Onoe Kikugoro was born on October 2, 1942 as the eldest son of Onoe Baiko VII. He made his stage debut under the name of Onoe Ushinosuke V in the role of the young apprentice in the pleasure quarters (kamuro) in Sukeroku Kuruwa no Momoyogusa at the Shinbashi Enbujo Theatre in Tokyo in April 1948. He studied dance under Fujima Kanso II and Fujima Kanemon IV (Onoe Shoroku II). At the age of 22 he took the name Onoe Kikunosuke IV in the role of Soga Juro in Kotobuki Soga no Taimen (The Soga Brothers Confront their Enemy) at the Kabuki-za theatre in May 1965. He achieved widespread popularity as a result of starring on television in the year-long NHK historical drama Minamoto no Yoshitsune in 1966, and he began to take roles in which his father Baiko had excelled such as Yoshitsune in Kanjincho (The Subscription List) and to perform dances such as Fujimusume and Kyoganoko Musume Dojoji at the Toyoko Theatre, which had become the training ground for aspiring top-ranking actors.

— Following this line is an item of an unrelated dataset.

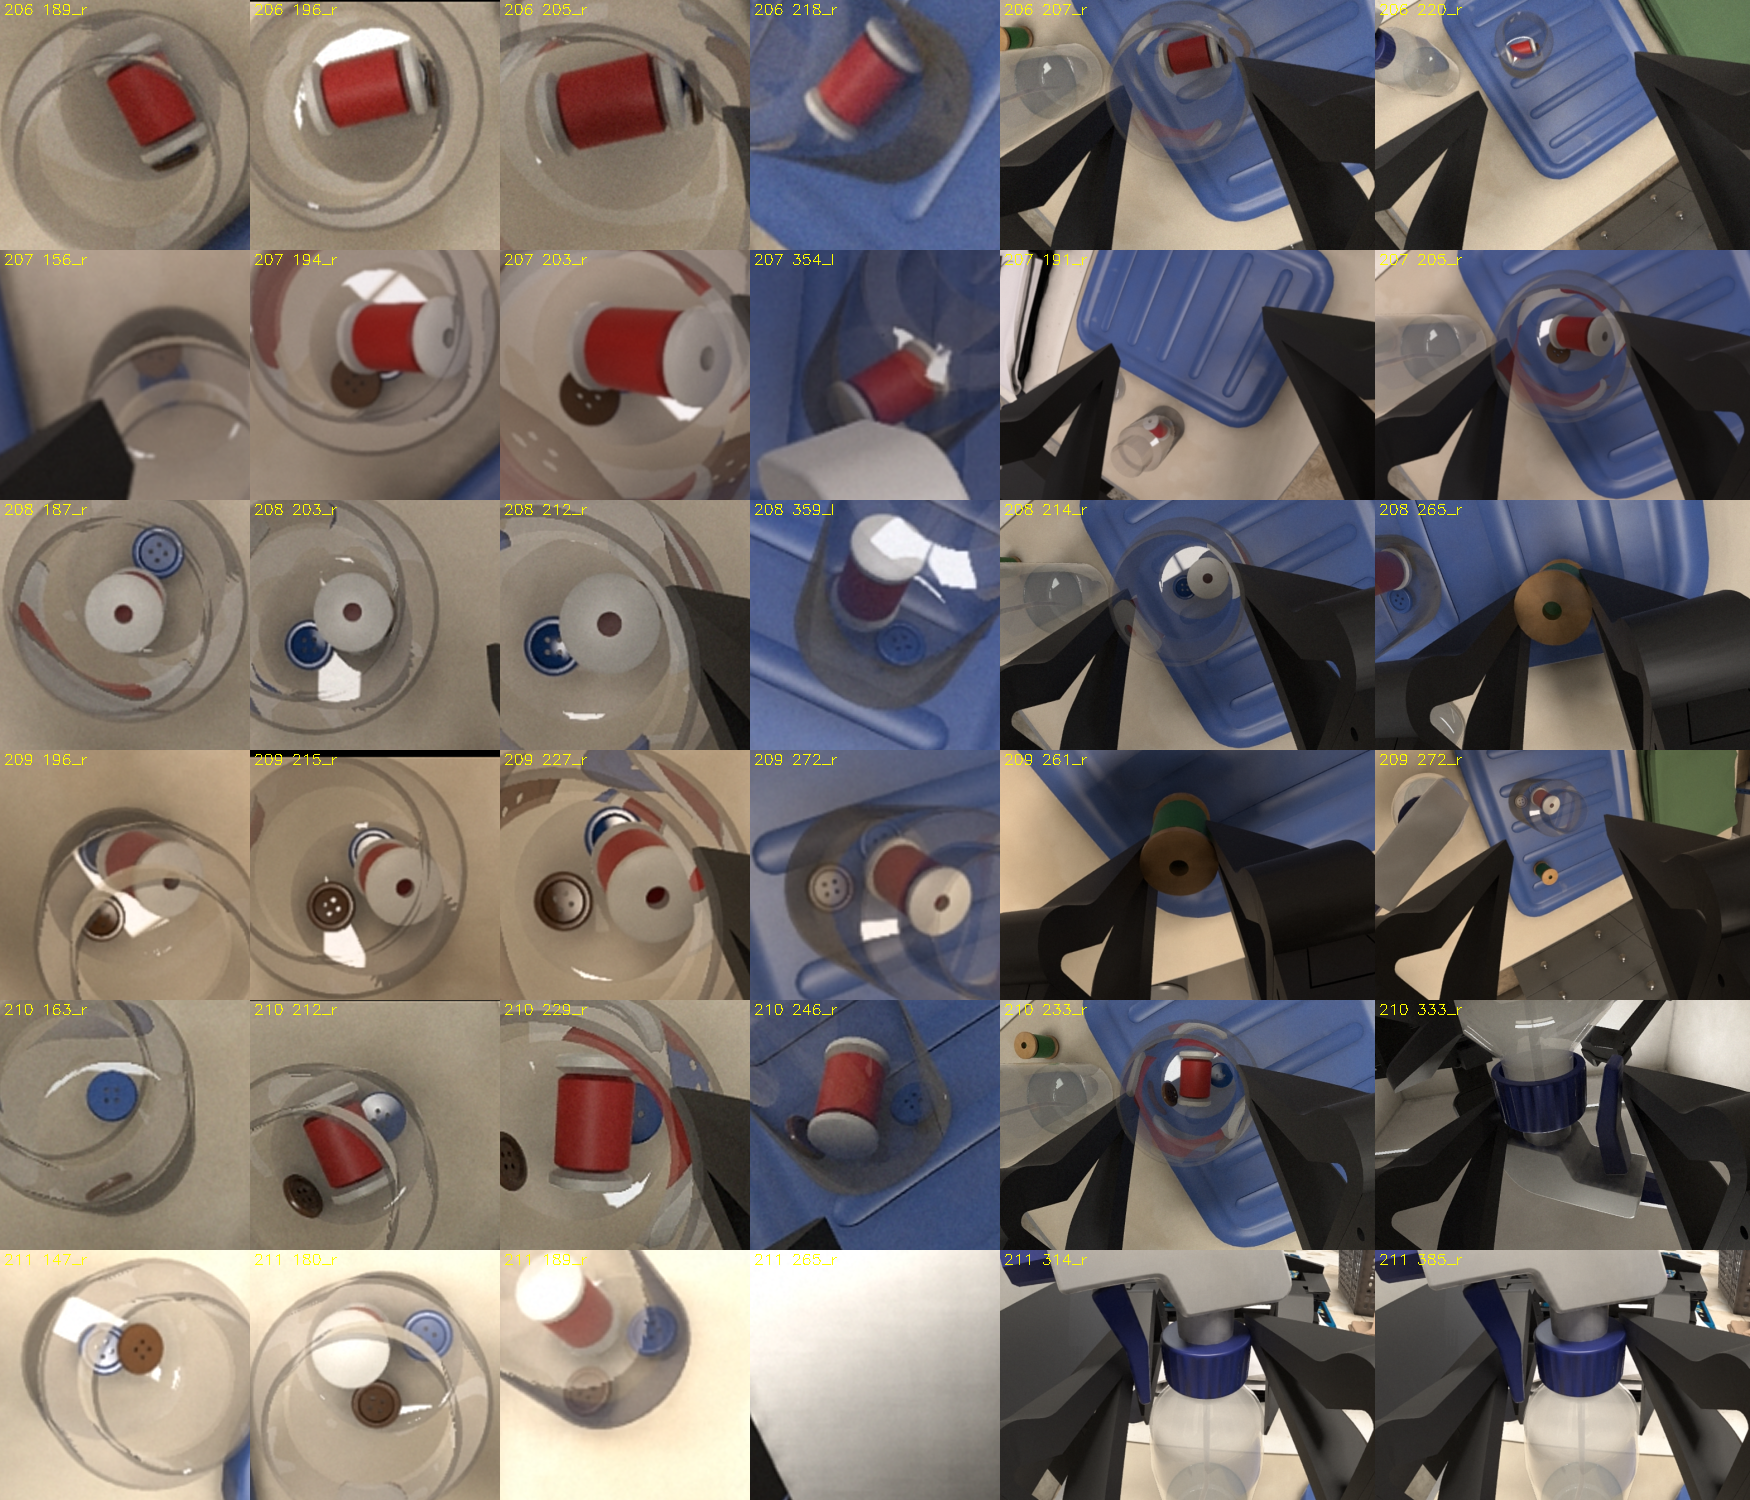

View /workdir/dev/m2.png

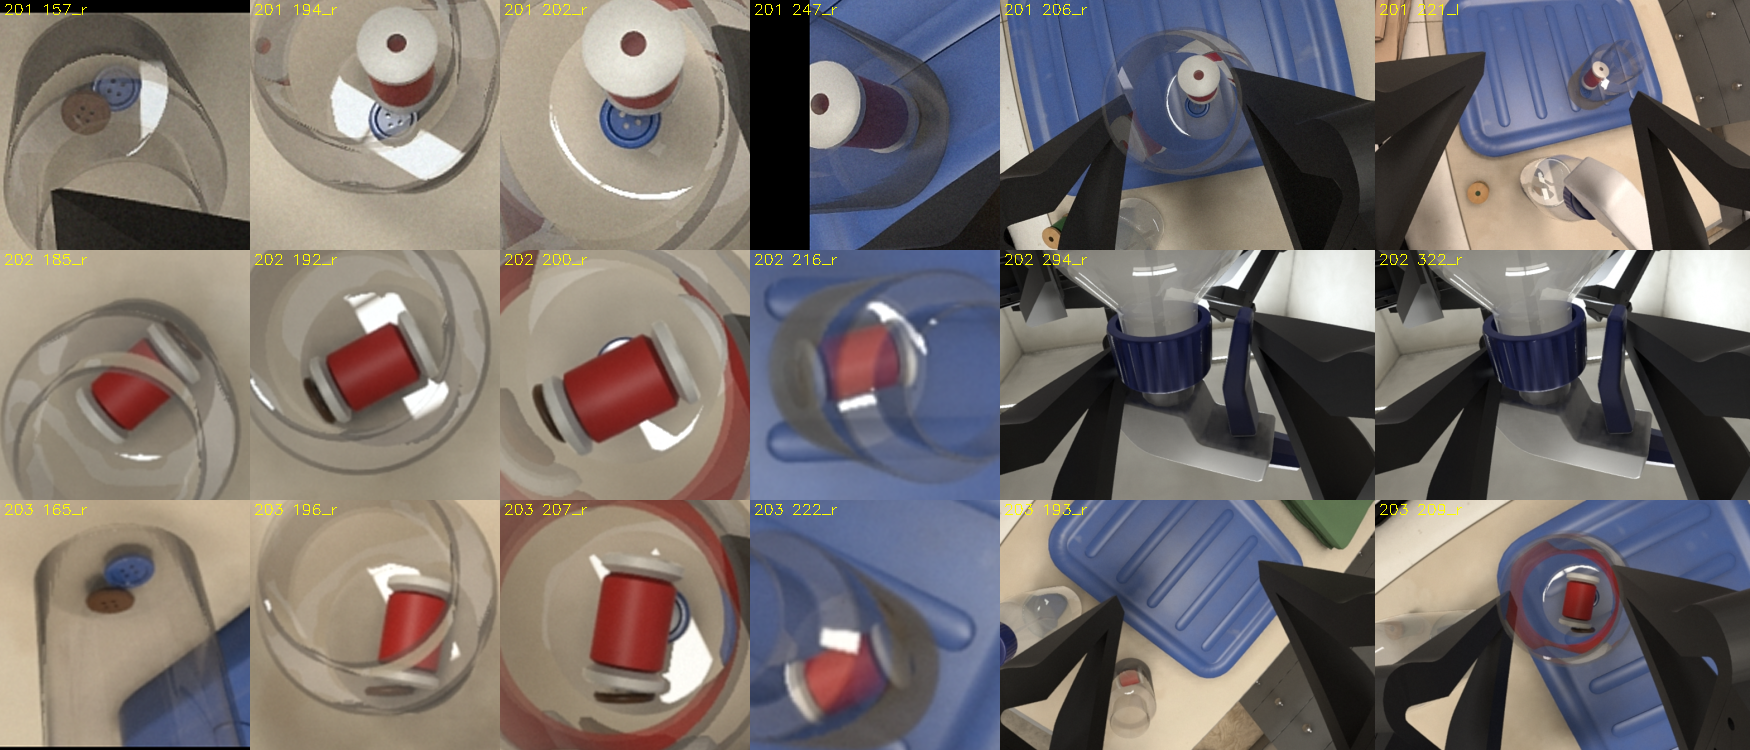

In October and November 1973 he appeared at the Kabuki-za under the new stage name Onoe Kikugoro VII in the roles of Benten Kozo Kikunosuke in Benten Musume Meo no Shiranami and of Sukeroku in Sukeroku Kurawa no Momoyogusa. During the late 1980s he moved from onnagata female roles to tachiyaku male roles and gained a reputation as an actor who epitomises the spirit of Edo in both sewamono and historical dramas through his renditions of roles such as the fishmonger Sogoro in Mokuami's Shinsara Yashiki Tsuki no Amagasa and Tadanobu in Yoshitsune Senbon Zakura (The Thousand Cherry Trees).
He became head of the Kikugoro troupe following the deaths of Shoroku II and his father Baiko. He has a well-established reputation as a versatile (kaneru) actor who has mastered the leading male and female roles including Naojiro and Michitose in Yuki Kurete Iriya no Azemichi. He has also made major contributions to the revival of plays not performed for many years such as Kanete Kiku Yanagisawa Sodo, which was presented at the National Theatre in Tokyo in 2004. He is also engaged in activities aimed at ensuring that the classics are handed on in the correct, orthodox manner, and in this capacity has performed the roles of Enya Hangan and Hayano Kanpei in a full performance of Kanadehon Chushingura (The Treasury of Loyal Retainers) in February 2007 and of Sato Tadanobu in a full performance of Yoshitsune Senbon Zakura in March of the same year.
In the adaptation of Shakespeare's Twelfth Night by Yukio Ninagawa that received its first performance in 2005, he played the two roles of Maruo Bodayu (Malvolio) and Sutesuke (Feste), thus contributing to a stage performance occupying a unique position in the history of Shakespearean theatre.